Рушди энергично доказывает, что его собственный случай, хотя и освещенный в прессе подробнее прочих, вовсе не самый вопиющий; у него просто специфический интеллектуальный и политический контекст. Здесь, на Западе, мы скорее склонны искренне сочувствовать индивидуальным случаям, но не расположены видеть то, что на самом деле карательные тенденции распространены гораздо шире. Согласно Рушди, пресса практически проигнорировала убийство семнадцати писателей и журналистов в Алжире, произошедшее между мартом и декабрем прошлого года: «Да арабы, какой с них спрос». Он указывает, что, когда западные страны пару лет назад объединили свои разведданные об Иране, все эксперты согласились с тем, что Иран обладает обширной террористической сетью по всей Европе.

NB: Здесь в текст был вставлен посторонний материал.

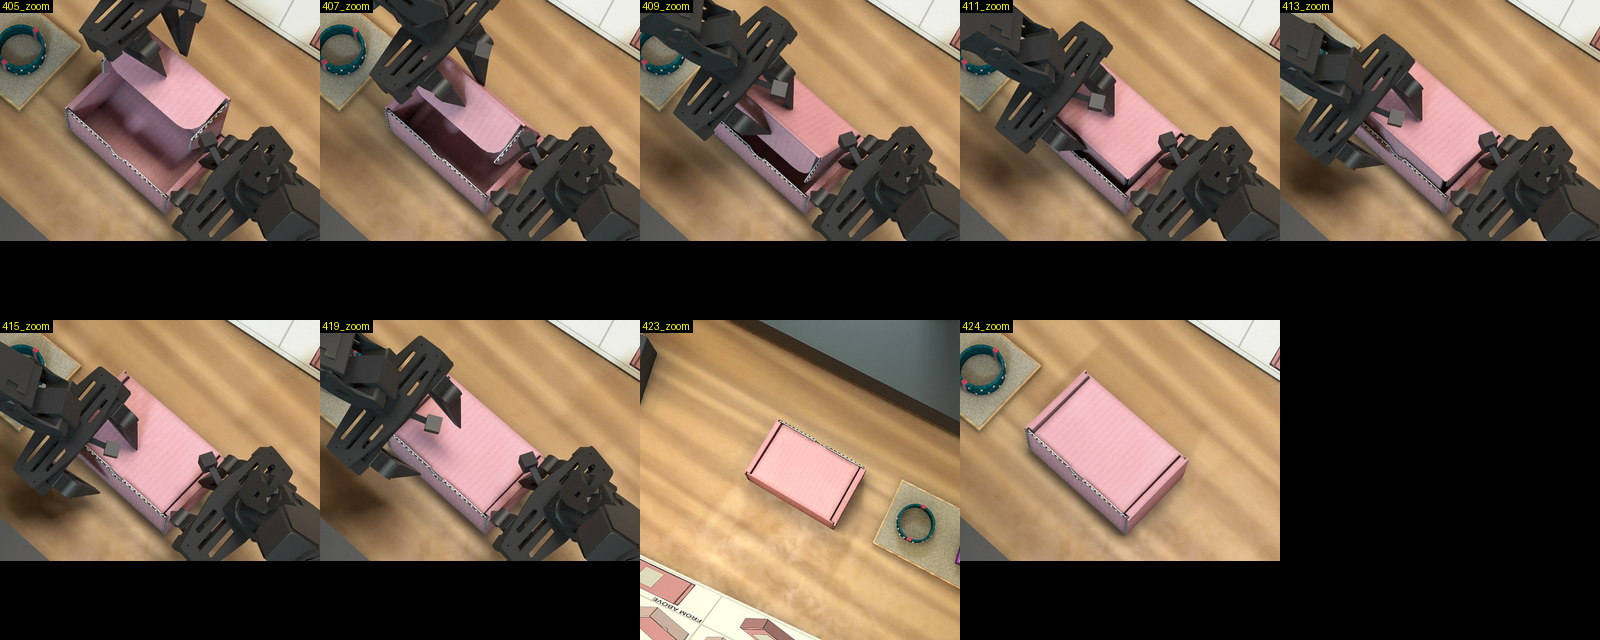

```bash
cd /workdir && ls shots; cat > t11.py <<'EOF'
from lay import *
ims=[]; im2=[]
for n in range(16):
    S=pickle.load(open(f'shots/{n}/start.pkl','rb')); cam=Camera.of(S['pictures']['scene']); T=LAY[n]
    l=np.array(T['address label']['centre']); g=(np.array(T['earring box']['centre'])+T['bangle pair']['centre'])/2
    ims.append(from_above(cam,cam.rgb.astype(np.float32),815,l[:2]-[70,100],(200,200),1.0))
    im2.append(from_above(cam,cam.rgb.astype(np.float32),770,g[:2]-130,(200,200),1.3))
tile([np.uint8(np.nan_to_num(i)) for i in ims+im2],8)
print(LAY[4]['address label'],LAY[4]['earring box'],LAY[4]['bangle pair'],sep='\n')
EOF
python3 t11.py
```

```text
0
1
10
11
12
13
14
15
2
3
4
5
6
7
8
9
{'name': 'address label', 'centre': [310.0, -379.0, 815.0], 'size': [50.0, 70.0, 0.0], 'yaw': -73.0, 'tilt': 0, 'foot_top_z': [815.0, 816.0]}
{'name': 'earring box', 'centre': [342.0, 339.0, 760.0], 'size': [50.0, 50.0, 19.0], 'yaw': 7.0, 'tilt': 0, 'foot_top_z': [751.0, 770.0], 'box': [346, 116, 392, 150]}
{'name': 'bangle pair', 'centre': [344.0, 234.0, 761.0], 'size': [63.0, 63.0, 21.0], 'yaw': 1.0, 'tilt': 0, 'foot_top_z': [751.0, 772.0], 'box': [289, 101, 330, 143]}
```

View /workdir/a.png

И можно не сомневаться, что не все залегшие на дно убийцы сползаются в ближайший город, где Рушди раздает автографы. Всеобщность угрозы, помимо всего прочего, — один из ответов на презрительное обвиненьице в адрес Рушди — мол, «знал, на что шел». А другие — алжирские писатели, например? Что бы это такое могло быть, раз ни с того ни с сего по всему миру антифундаменталисты, иранские диссиденты, писатели и журналисты различной идеологической направленности вдруг решают, что им ничего не остается делать, кроме как броситься на меч врага? Может быть, это все-таки сам меч движется?

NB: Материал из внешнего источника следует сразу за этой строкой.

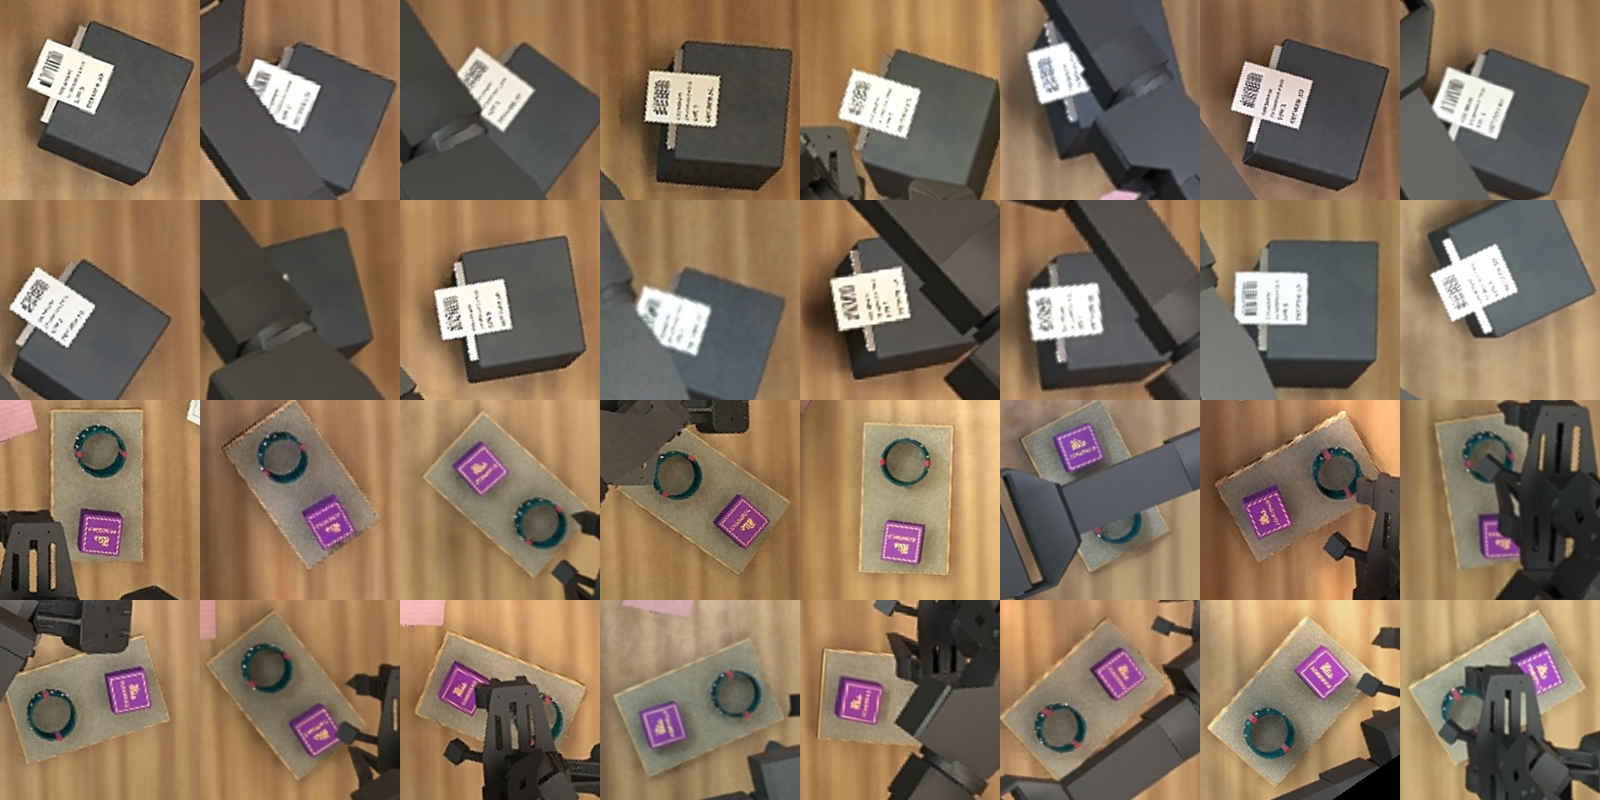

В конце оксфодского благотворительного мероприятия Рушди прочел сцену из «Детей полуночи», где десятилетний Салем, за которым гонятся школьные хулиганы, лишается верхней фаланги своего среднего пальца — ее обрубают дверью. Затем вечер завершился брамсовской скрипичной сонатой, и мы гуртом повалили обратно в фойе. Литераторы поздравляли музыкантов, ноте отказывались принимать комплименты. «Брамс был нехорош, — в припадке самобичевания сказал пианист. — Я никогда раньше не запарывал сразу две ноты в начальном аккорде». Скрипачка призналась, что у нее тоже игра не ладилась. Им не хотелось намекать на чью - либо вину, но только что они слушали, как Рушди читает строку про то, что «верхняя треть моего среднего пальца валялась, словно выплюнутый комок жвачки», а через пару минут дотрагивались своими пальцами до клавиш и струн, стараясь не думать о том резонансе, который вызвал у них образ писателя. Это казалось неочевидным, но уместным напоминанием об одной фундаментальной истине: слова имеют свою цену.

Февраль 1994

Остаток 1994 года не принес видимых признаков того, что британское правительство «приняло на себя руководство операцией». Больше признаков жизни подал сам мистер Рушди, который издал новый сборник рассказов. В июле 1994-го я брал интервью у Тони Блэра, нового лидера лейбористов, и осведомился насчет его позиции по вопросу Рушди. «Полностью поддерживаю его. Я абсолютно на все сто процентов за него». Когда я заметил, что лейбористская партия испытывала определенные затруднения с этим случаем, он ответил: «У отдельных людей были с этим проблемы. Но к вопросам такого рода вы в принципе не можете относиться без достаточной серьезности. Я хочу сказать, что в Британии не может быть такого, чтобы кто-либо жил под угрозой вынесенного ему смертного приговора за то, что он написал книгу, которая кого-то не устраивает. Я хочу сказать, что по идее в этой стране уже много веков, как нет ничего подобного».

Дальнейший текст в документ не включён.